Let R be a ring. Prove that there is a one-to-one correspondence between the ideals of R and the ideals of $\displaystyle M_{n}(R)$.
you know, i can see at once that $\displaystyle \text{Mat}_n(I)$ is an ideal of $\displaystyle \text{Mat}_n(R)$ whenever I is an ideal of R, what's less obvious to me is that every ideal of the matrix ring arises in this way.
the only thing i could think of is defining the ideal I from an ideal U in the matrix ring by:
$\displaystyle I = \{a \in R\ |\ \text{diag}\{a,a,\dots,a\} \in U\}$
(i was sooo tempted to use the identity matrix, but maybe R doesn't have unity).
but, i dunno if this is correct. inform me, alex.
I'm actually pretty sure you need to assume that $\displaystyle R$ is unital. The idea is basically to take some ideal, call it $\displaystyle \mathfrak{b}$ in $\displaystyle \text{Mat}_n(R)$, and let $\displaystyle \mathfrak{a}$ be the set of all elements of $\displaystyle R$ which appear as some entry in a matrix in $\displaystyle \mathfrak{b}$. To prove this is an ideal you merely need to prove that for any $\displaystyle x\in\mathfrak{a}$ one has that $\displaystyle xO_{i,j}$ whose general $\displaystyle (\ell,k)^{\th}$ is $\displaystyle x\delta_{i,\ell}\delta_{j,k}$ is in $\displaystyle \mathfrak{b}$ (this follows immediately by just applying on the left and right, NOTE this is where it's important we're dealing with two-sided ideals, certain matrices). This makes it obvious because given $\displaystyle x,y\in\mathfrak{a}$ and $\displaystyle r\in R$ one has that $\displaystyle xO_{i,j},yO_{i,j}\in\mathfrak{b}$ and so by assumption that $\displaystyle \mathfrak{b}$ is an ideal one has that $\displaystyle rO_{1,1}xO_{1,1}=(rx)O_{1,1}$, $\displaystyle xO_{1,1}rO_{1,1}=(xr)O_{1,1}$ and $\displaystyle xO_{1,1}-yO_{1,1}=(x-y)O_{1,1}$ are all in $\displaystyle \mathfrak{b}$ which tells us that $\displaystyle rx,xr,x-y\in\mathfrak{a}$ and so $\displaystyle \mathfrak{a}$ really is an ideal. So, now we need to prove that $\displaystyle \mathfrak{b}=\text{Mat}_n(\mathfrak{a})$. The one containment is by definition and the other follows for if $\displaystyle M=(m_{\ell,k})\in\text{Mat}_n(\mathfrak{a})$ then we know that $\displaystyle m_{\ell,k}\in\mathfrak{a}$ for each $\displaystyle m_{\ell,k}$ and so by prior comment $\displaystyle m_{\ell,k}O_{\ell,k}\in\mathfrak{b}$ and so $\displaystyle \displaystyle \sum_{\ell,k}m_{\ell,k}O_{\ell,k}=M\in\mathfrak{b}$.

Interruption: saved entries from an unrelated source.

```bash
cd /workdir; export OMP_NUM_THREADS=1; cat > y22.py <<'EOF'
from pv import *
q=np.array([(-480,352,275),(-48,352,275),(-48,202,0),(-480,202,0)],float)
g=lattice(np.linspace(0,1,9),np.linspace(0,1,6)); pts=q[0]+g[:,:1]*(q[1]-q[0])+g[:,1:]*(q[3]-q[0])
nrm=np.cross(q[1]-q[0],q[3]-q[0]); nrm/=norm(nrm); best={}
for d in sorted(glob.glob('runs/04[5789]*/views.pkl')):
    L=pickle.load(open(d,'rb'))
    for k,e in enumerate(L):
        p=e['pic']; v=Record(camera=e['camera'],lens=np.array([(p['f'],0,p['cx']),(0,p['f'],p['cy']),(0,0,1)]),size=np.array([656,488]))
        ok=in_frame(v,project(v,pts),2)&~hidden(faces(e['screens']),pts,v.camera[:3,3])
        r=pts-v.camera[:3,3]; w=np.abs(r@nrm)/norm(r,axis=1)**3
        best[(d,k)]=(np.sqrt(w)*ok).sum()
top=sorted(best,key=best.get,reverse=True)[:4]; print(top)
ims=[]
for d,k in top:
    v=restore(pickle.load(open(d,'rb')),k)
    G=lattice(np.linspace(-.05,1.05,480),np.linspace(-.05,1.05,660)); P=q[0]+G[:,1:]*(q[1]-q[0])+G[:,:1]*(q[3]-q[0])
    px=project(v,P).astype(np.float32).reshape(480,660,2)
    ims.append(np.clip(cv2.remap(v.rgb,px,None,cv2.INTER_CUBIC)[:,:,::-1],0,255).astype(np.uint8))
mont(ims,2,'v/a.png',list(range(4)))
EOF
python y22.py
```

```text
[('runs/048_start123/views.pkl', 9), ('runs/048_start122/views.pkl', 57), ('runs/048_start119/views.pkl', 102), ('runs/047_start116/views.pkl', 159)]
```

my understanding is, the matrix ring is defined even if R is not unital (think of all nxn matrices with even integer entries).
now, i understand "your" ring ideal is "bigger" than mine, because you are letting your ideal consist of elements that occur as any arbitrary entry.
(i thought of that, too, but didn't know how to specify it less vaguely). and i get at once that your definiton does yield an ideal.
the question for me, then becomes: is your ideal "strictly" bigger than mine? i'm not sure, in the general case, in the unital one, i'm pretty sure it isn't.
here's my reasoning: let's say that a is in A (for alex's ideal). so a is, oh, say the i,j-th entry in some matrix T. now we have the whole of the matrix ring
to use via multiplication to apply to T, and we'll still be in our matrix ring ideal (call it U, so our matrix T is in U).
if R is unital, then if i multiply T on the left with Ei,j (1 in the j-th position in the i-th row, 0's elsewhere),
i'll knock out everything but the i-th row. if i multiply this new matrix on the right by Ei,j, i'll obtain a(Ei,j).
now by suitably choosing Ek,l, i can also move (via left and right multiplication) the ai,j entry of T to any position i want.
so i can create a matrix a(Ei,i) for every value of i, and all of these are still in U. add them up, and you get a diagonal matrix.
but that means your ideal is contained in mine, so we actually have the same one.
if R is not unital, though, i can't do this....do we still have the same ideal?